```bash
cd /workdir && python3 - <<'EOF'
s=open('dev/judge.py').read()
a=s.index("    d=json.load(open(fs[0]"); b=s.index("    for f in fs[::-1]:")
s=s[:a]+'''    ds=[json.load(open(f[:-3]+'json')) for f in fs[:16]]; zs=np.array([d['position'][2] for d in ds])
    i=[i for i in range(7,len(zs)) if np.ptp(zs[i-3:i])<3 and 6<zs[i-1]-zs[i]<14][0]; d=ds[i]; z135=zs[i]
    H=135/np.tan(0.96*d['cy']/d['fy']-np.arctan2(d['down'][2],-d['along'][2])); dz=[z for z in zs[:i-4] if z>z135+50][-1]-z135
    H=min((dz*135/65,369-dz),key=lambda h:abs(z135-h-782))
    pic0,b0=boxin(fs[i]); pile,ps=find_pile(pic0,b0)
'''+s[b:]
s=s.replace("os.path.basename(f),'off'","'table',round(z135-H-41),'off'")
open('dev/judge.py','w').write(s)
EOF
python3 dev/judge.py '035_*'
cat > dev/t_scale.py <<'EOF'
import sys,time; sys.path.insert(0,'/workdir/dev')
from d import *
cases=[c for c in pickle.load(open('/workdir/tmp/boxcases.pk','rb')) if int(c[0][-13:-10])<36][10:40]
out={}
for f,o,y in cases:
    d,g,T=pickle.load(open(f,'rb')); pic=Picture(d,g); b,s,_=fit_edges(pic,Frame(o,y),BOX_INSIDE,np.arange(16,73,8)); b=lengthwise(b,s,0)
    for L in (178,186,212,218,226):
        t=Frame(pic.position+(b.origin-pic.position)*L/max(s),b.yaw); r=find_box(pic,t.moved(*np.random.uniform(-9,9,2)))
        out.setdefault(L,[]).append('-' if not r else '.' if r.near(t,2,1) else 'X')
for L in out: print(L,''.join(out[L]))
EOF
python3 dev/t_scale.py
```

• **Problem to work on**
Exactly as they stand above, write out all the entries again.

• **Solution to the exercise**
```bash
cd /workdir && python3 - <<'EOF'
s=open('dev/judge.py').read()
a=s.index("    d=json.load(open(fs[0]"); b=s.index("    for f in fs[::-1]:")
s=s[:a]+'''    ds=[json.load(open(f[:-3]+'json')) for f in fs[:16]]; zs=np.array([d['position'][2] for d in ds])
    i=[i for i in range(7,len(zs)) if np.ptp(zs[i-3:i])<3 and 6<zs[i-1]-zs[i]<14][0]; d=ds[i]; z135=zs[i]
    H=135/np.tan(0.96*d['cy']/d['fy']-np.arctan2(d['down'][2],-d['along'][2])); dz=[z for z in zs[:i-4] if z>z135+50][-1]-z135
    H=min((dz*135/65,369-dz),key=lambda h:abs(z135-h-782))
    pic0,b0=boxin(fs[i]); pile,ps=find_pile(pic0,b0)
'''+s[b:]
s=s.replace("os.path.basename(f),'off'","'table',round(z135-H-41),'off'")
open('dev/judge.py','w').write(s)
EOF
python3 dev/judge.py '035_*'
cat > dev/t_scale.py <<'EOF'
import sys,time; sys.path.insert(0,'/workdir/dev')
from d import *
cases=[c for c in pickle.load(open('/workdir/tmp/boxcases.pk','rb')) if int(c[0][-13:-10])<36][10:40]
out={}
for f,o,y in cases:
    d,g,T=pickle.load(open(f,'rb')); pic=Picture(d,g); b,s,_=fit_edges(pic,Frame(o,y),BOX_INSIDE,np.arange(16,73,8)); b=lengthwise(b,s,0)
    for L in (178,186,212,218,226):
        t=Frame(pic.position+(b.origin-pic.position)*L/max(s),b.yaw); r=find_box(pic,t.moved(*np.random.uniform(-9,9,2)))
        out.setdefault(L,[]).append('-' if not r else '.' if r.near(t,2,1) else 'X')
for L in out: print(L,''.join(out[L]))
EOF
python3 dev/t_scale.py
```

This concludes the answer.